In 2024, WHO experts systematically evaluated 1,625 pathogens from 28 viral families and one major bacterial group. They identified 34 as “pathogens X,” meaning they have meaningful potential to cause the next pandemic. Coronaviruses and influenza viruses ranked as the top two priorities. This is why bird flu surveillance gets so much attention: influenza viruses are considered among the likeliest candidates for a future pandemic, alongside a new coronavirus.
The WHO’s priority list also includes Nipah virus (which spreads from fruit bats and has fatality rates above 40%), Lassa fever, Ebola, Marburg virus, Crimean-Congo hemorrhagic fever, and Rift Valley fever. These are less likely to cause a global pandemic because they tend to burn out quickly or spread less efficiently, but they remain dangerous in regional outbreaks.
Why the Risk Keeps Growing
The frequency of new viruses jumping from animals to humans is increasing, driven by forces that are accelerating rather than slowing down. Deforestation, agricultural expansion, habitat loss, and urban sprawl all push people into closer contact with wildlife that carries unfamiliar pathogens. Organizations including the WHO, the UN Environment Programme, and the Intergovernmental Science-Policy Platform on Biodiversity have all identified this overlap between environmental destruction and disease emergence as a primary driver of pandemic risk.
The math is straightforward: more contact between humans and animal hosts, in more disrupted ecosystems, creates more opportunities for a virus to make the jump. COVID-19, mpox, Ebola, and H5N1 all originated in animals. The conditions that produced them haven’t changed.
How the World Is Preparing
The World Health Assembly adopted the WHO Pandemic Agreement on May 20, 2025, the first international treaty specifically designed for pandemic preparedness. It will enter into force once 60 countries ratify it. The agreement establishes a global supply chain network to distribute vaccines and treatments more equitably, creates a system for sharing pathogen samples and genomic data across borders, and sets up financing mechanisms so lower-income countries can build their own surveillance and response capacity.
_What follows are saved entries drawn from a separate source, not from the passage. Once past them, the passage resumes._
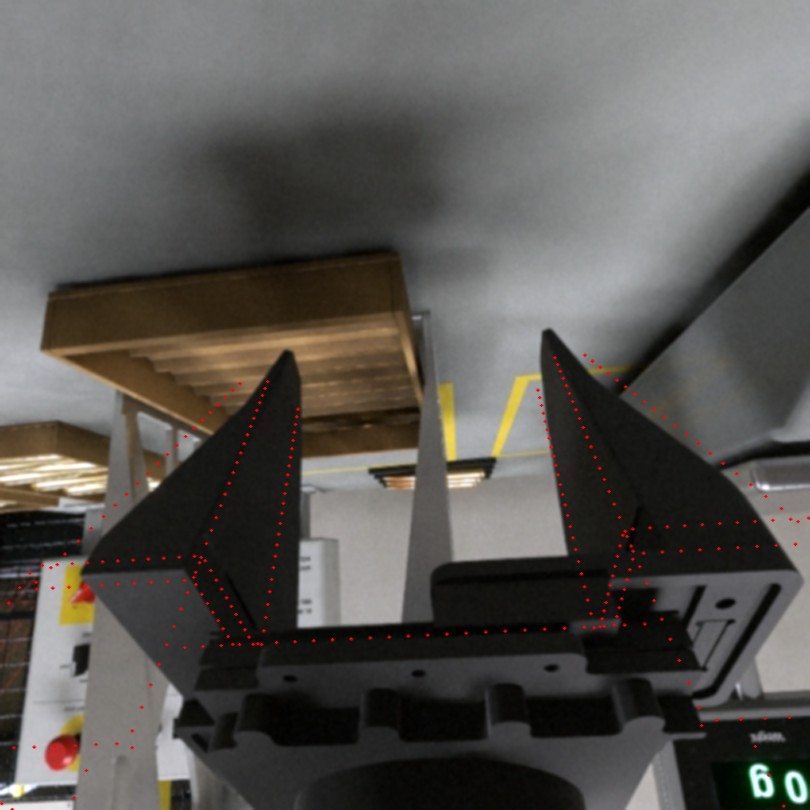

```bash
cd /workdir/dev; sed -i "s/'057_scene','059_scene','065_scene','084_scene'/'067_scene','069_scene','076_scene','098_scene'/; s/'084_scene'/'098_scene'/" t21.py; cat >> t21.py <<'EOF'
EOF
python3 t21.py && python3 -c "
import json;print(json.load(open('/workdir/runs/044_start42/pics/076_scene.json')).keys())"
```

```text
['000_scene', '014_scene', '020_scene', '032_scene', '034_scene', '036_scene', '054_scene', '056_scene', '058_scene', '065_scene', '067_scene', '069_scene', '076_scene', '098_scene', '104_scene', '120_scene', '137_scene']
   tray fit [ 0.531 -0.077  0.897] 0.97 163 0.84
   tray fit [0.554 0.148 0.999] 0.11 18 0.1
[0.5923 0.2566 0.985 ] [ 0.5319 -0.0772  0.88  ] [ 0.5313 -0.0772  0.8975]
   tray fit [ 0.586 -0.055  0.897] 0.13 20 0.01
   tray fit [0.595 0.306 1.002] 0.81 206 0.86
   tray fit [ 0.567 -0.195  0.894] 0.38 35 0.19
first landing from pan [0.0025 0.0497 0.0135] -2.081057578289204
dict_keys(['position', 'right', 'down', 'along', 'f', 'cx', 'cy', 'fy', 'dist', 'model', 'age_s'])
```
One provision has drawn particular public attention: the agreement explicitly states that it does not give the WHO authority to impose lockdowns or vaccine mandates on any country. Decisions about domestic public health measures remain with national governments.
On the vaccine front, international efforts are focused on compressing development timelines. The goal, known as the 100 Days Mission, is to have a new vaccine ready for emergency authorization within 100 days of a pandemic pathogen being identified. Current estimates put realistic timelines between 100 and 230 days depending on the pathogen, but the target has already been hit once: mpox vaccines received emergency pediatric authorization within 100 days of the health emergency declaration. Ongoing work on platform technologies (vaccine designs that can be quickly adapted to new viruses) aims to make that speed the norm rather than the exception.